Baker Tilly waarschuwt dat deze wetgeving ook gevolgen gaat hebben voor kleinere groepsondernemingen. De Nederlandse wetgeving neemt de geconsolideerde wereldwijde groepsomzet als uitgangspunt bij het bepalen van de reikwijdte, zo stelt het accountants- annex adviesbureau. 

Bedrijven met een geconsolideerde groepsomzet van 750 miljoen of meer, vallen onder de Pillar 2-wetgeving. Relatief kleine Nederlandse bedrijven die deel uitmaken van een groep, worden ook geraakt door de wetgeving. Uitzonderingen zijn er voor overheidslichamen, pensioenfondsen en groepsondernemingen met reële economische activiteiten of een beperkte omzet en winst.

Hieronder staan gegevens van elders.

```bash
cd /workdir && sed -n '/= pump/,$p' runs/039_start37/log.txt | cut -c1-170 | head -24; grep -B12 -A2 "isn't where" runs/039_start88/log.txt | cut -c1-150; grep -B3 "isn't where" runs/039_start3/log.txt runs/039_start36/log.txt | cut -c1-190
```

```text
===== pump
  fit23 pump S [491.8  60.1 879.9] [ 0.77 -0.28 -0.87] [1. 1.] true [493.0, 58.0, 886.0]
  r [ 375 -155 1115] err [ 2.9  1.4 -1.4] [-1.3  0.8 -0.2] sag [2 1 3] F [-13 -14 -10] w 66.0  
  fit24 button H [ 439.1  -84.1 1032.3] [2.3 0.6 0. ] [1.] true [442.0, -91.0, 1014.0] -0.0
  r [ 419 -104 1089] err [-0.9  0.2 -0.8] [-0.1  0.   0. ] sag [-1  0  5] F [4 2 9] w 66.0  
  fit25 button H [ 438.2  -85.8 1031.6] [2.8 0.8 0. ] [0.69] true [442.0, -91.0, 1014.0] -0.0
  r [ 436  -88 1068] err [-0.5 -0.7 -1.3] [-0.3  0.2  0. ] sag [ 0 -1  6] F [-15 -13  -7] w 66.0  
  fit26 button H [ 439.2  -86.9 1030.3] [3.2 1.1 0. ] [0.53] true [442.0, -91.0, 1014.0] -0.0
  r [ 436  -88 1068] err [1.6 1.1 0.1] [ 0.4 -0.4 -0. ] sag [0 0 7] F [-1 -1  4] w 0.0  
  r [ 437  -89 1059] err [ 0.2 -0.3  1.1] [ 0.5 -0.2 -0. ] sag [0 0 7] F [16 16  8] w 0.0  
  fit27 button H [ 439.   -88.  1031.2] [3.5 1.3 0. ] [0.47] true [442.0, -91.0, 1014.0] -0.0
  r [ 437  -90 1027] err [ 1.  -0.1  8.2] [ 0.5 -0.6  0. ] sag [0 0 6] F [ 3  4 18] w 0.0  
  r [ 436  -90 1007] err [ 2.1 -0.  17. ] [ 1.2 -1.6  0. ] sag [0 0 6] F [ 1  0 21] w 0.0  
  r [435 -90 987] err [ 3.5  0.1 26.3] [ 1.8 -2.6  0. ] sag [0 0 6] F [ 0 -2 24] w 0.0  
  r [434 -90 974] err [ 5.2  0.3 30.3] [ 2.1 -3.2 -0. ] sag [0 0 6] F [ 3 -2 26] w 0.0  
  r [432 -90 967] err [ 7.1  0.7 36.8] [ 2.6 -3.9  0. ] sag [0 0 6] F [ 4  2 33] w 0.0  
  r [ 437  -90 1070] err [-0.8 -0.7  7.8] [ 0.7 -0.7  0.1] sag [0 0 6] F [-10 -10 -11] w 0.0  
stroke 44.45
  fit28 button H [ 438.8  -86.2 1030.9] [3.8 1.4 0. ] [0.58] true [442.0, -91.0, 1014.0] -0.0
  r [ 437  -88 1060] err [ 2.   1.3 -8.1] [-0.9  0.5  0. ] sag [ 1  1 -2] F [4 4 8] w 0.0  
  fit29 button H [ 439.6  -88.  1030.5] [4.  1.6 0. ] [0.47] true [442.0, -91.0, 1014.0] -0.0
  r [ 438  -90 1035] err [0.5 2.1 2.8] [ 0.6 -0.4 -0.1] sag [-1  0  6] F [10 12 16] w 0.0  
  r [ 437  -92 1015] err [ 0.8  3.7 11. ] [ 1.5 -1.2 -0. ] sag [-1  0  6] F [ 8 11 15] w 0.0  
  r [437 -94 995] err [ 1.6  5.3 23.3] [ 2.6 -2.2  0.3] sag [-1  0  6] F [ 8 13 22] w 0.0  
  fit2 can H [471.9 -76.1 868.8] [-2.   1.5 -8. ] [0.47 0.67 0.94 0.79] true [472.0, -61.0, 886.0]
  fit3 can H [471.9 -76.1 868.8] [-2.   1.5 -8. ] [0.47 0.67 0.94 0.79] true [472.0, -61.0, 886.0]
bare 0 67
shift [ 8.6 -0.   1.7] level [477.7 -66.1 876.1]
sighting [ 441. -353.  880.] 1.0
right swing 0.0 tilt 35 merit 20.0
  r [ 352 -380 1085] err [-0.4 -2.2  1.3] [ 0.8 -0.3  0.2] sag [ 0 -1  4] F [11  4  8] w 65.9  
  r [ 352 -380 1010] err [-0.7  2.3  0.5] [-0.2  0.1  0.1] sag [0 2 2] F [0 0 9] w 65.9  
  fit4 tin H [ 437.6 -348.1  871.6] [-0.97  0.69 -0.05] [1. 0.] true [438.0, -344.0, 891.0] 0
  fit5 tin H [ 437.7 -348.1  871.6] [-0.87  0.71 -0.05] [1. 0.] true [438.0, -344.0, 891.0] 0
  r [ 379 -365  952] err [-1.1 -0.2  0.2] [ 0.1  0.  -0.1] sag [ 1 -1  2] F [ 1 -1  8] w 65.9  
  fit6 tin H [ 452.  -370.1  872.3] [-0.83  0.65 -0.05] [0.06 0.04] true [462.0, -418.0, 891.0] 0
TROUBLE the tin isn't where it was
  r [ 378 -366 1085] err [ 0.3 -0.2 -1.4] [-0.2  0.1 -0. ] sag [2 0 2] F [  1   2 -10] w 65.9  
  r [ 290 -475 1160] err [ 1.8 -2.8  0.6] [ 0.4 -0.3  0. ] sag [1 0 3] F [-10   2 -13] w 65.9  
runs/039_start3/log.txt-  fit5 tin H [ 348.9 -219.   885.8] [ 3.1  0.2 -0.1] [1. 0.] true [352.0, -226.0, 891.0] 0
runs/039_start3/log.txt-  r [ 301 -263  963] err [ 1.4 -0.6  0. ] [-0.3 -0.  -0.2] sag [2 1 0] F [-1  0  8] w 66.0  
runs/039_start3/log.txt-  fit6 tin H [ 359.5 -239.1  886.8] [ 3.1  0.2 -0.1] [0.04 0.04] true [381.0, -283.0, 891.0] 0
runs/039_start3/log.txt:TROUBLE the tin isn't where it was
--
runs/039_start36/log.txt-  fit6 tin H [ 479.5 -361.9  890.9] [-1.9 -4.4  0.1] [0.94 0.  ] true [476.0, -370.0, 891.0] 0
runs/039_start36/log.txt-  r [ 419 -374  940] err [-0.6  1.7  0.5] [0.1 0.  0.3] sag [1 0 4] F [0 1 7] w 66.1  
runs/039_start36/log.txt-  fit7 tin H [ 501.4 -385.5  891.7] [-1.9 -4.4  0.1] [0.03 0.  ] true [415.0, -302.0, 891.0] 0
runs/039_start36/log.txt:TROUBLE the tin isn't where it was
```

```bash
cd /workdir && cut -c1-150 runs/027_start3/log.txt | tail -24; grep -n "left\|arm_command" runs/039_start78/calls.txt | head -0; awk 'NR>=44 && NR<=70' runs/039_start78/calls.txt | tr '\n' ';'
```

Elke Nederlandse groepsentiteit is verplicht om jaarlijks een bijheffing-informatieaangifte in te dienen, een formulier met uitgebreide informatie over de multinationale groep. Eén entiteit kan deze informatie indienen namens alle in Nederland gevestigde groepsentiteiten. Uiterlijk vijftien maanden na de laatste dag van het verslagjaar moet deze informatie worden ingediend bij de Belastingdienst. 

Baker Tilly waarschuwt bedrijven om deze informatieplicht serieus te nemen. De vereiste informatie is omvangrijk en gedetailleerd. Te laat inleveren kan leiden tot een boete van negen ton. 

De Belastingdienst kijkt naar de winsten per jurisdictie en niet naar die van de groep als geheel. In alle jurisdicties kijkt de belastinginspecteur naar de belastbare winsten en de daaruit voortvloeiende effectieve belastingdruk, zo verduidelijkt Baker Tilly.

Bijheffing kan op drie manieren gebeuren:

  1. Income Inclusion Rule (IIR)
    De IIR is een bijheffing op het niveau van de moederentiteit. Als er binnen de groep buitenlandse ondernemingen zijn die minder dan vijftien procent aan belasting afdragen, mag het verschil worden bijgeheven in het land waar de moederentiteit fiscaal gevestigd is.
     
  2. Qualified Domestic Top-up Tax (QDMTT)
    Op het niveau van de dochteronderneming is bijheffing mogelijk als die minder dan vijftien procent afdraagt aan het land van vestiging die ook een Pillar 2-wetgeving heeft. Als een bijheffing op basis van de QDMTT plaatsvindt in het buitenland, geeft Nederland een belastingvermindering in de IIR, om dubbele bijheffing te voorkomen.
     
  3. Under Taxed Payment Rule (UTPR)
    Als de IIR niet leidt tot de gewenste minimum belastingheffing van vijftien procent, bijvoorbeeld als het moederbedrijf is gevestigd in een belastingparadijs dat geen IIR heft, kunnen landen die Pillar 2-wetgeving hebben, alsnog bijheffen over winsten van laagbelaste bedrijven elders in de groep.